セバスティアン・ヴァイグレ指揮 ユリア・ハーゲン(Vc) 読売日本交響楽団 5/26

先週に続けて、ヴァイグレと読響コンビの演奏会を聴く。日曜午後、みなとみらいホールでのオール・ドイツ・プロ。ワーグナー『ニュルンベルクのマイスタージンガー』第1幕への前奏曲、シューマンのチェロ協奏曲、そしてベートーヴェンの交響曲第3番『英雄』という超名曲プロ。ちょっとひねりがなさすぎる感じもするが、常任指揮者就任の景気づけ?といくことでよしとして聴きにいく。
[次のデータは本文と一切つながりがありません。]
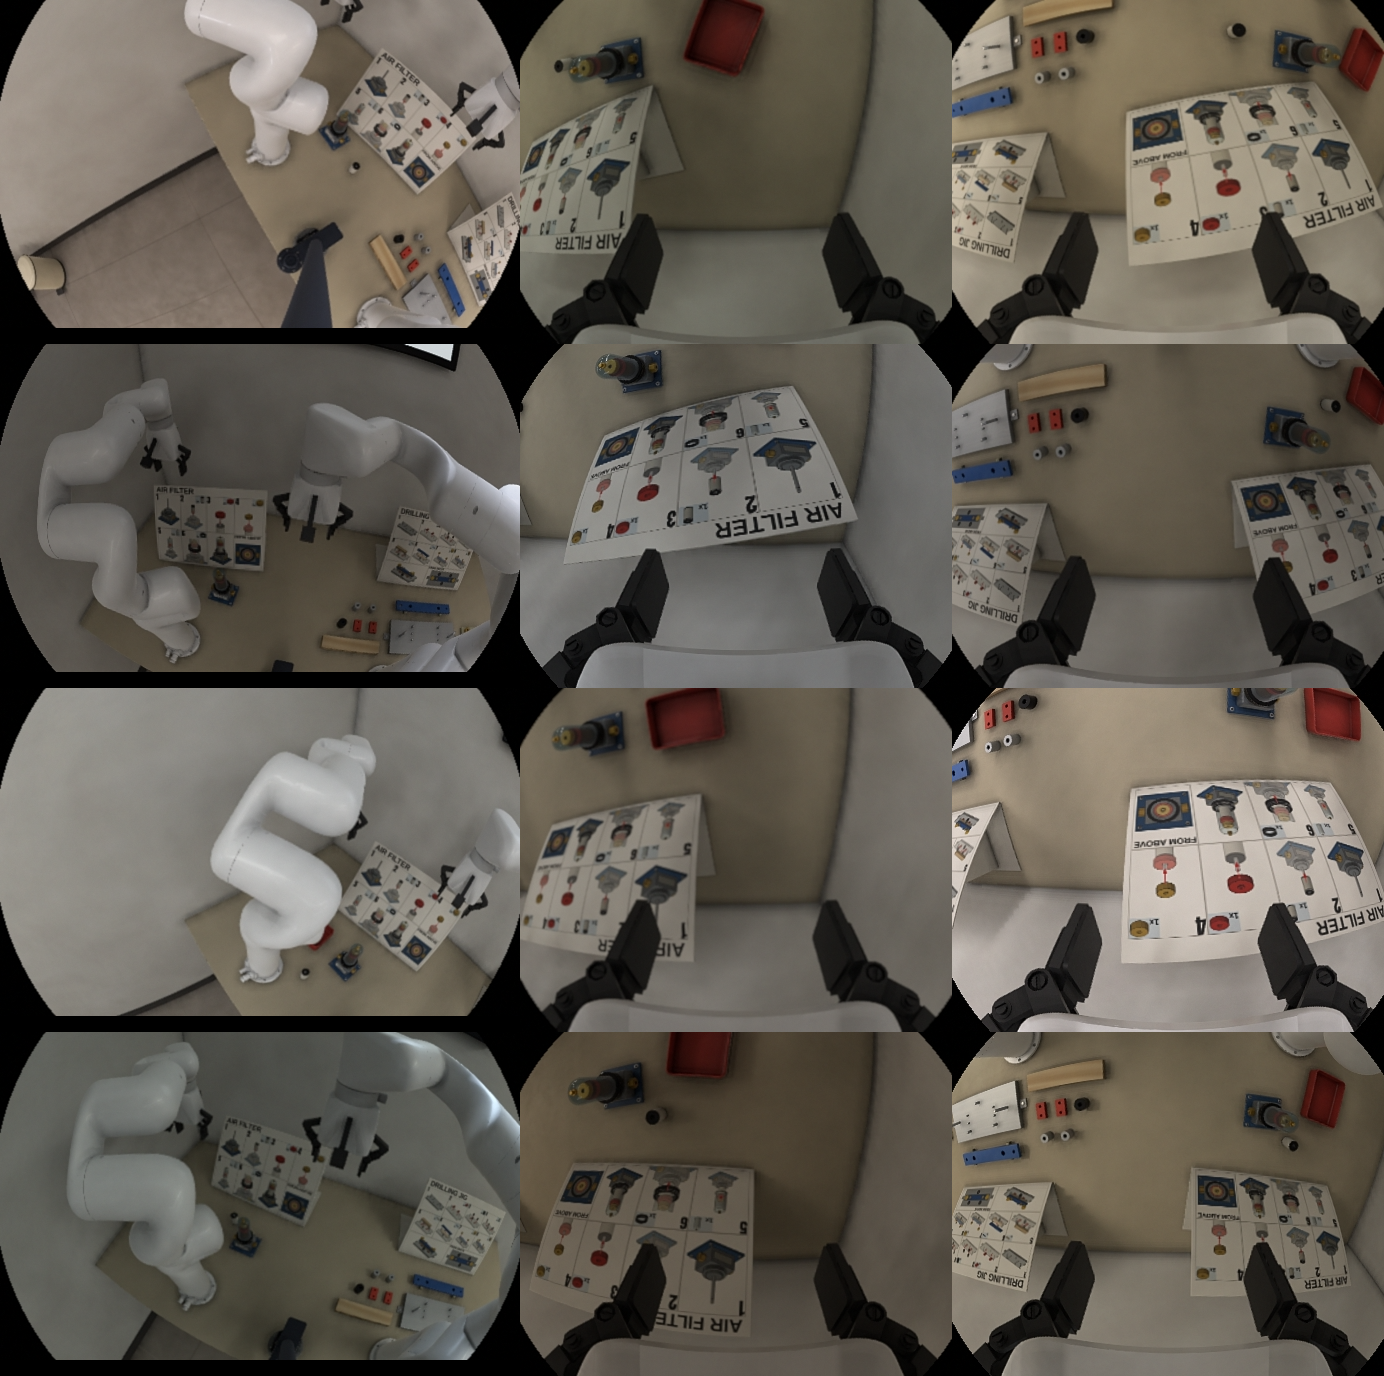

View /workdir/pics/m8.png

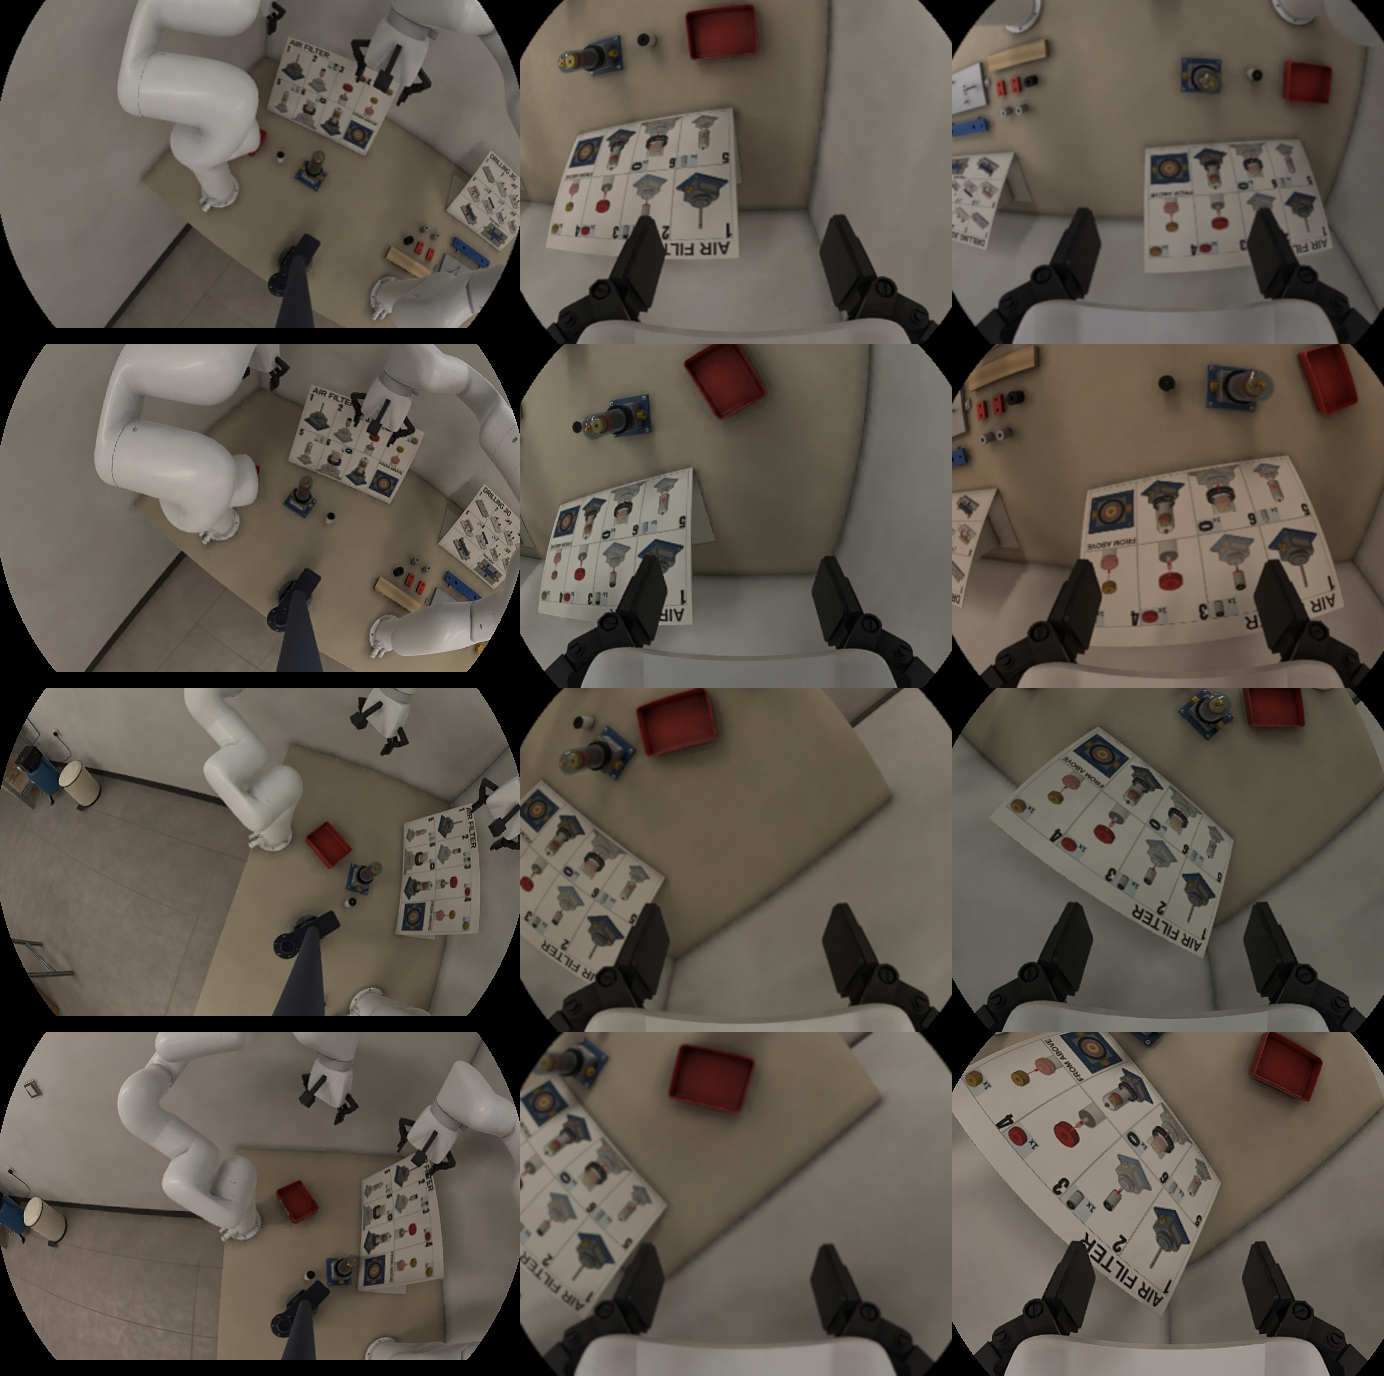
ヴァイグレの音楽に関しては、先週も記したが、とにかく以前の東京・春・音楽祭の『マイスタージンガー』の生真面目で遊ばない演奏がトラウマになっていているのだが、きょう冒頭の『マイスタージンガー』前奏曲では、正直その時の記憶が蘇ってきてしまった。よく言えば超堅実なのだが、まさに歌劇場のワーグナーという感じで、楽劇本体の序奏のような趣。とにかくどんどん進んで、溜めもへったくれもなく、「推進力」という一語に尽きる印象。あんまり面白くない。そして、強烈な眠気に襲われた。

続くシューマンのコンチェルトでも残念ながら眠気が持続。ユリア・ハーゲンという若手女流奏者のソロも、正直あまり特色を感じず、強いて言えば繊細な雰囲気はあったものの、チェロ特有の憂愁があまり香らない。この間エルガーのコンチェルトを聴いた宮田大の美音、骨太なソロとどうしても比べてしまい、気持ちも乗らず。オケ含め、あまり印象に残らなかった。アンコールにバッハの無伴奏第1組曲からサラバンド。

休憩を挟んでベートーヴェン。編成はギュッと絞られるが、解釈は超オーソドックス。古楽の影響は微塵もなく、ベーレンライター版も採らず。1テンポも中庸~やや速め。決して悪い演奏ではなく、読響元来の機能性も生きているが、とにかく1~2楽章はあまりにも正統派の解釈でひたひたと進むので、「立派だなぁ」以外の感想を特段持てず、時折意識が遠のいた。

第3楽章で一転推進力を取り戻し、フィナーレは結構遊んでいた。変奏曲の主題が弦楽の四重奏で演奏されていたのは、スコアの指示なのだろうか?初めて聴いた気がする。そのあとも、突然旋律をピアノで繰り出したり、新奇な遊びを繰り広げ、荒々しく弦が弓を跳ばしザクザク弾くような部分もあり、やはりこういうのを聴くと純粋に楽しくなってくる。堂々と終曲。

なんとなく、立ち姿など、ティーレマンを彷彿とさせる部分があるが、ティーレマンのような恣意性がなく、正攻法を地で行く解釈。悪く言えば、一本調子で生真面目な感じがあり、下手をすれば本当につまらない演奏を延々と繰り出してしまうのでは、という危惧も抱く。個人的な好みとしては、もっともっと遊んでほしい。そうでなく正攻法で行くのなら、もっとオケの響きの構造を、ヴァィグレの志向するものへと変えて行ってほしい。今後に期待。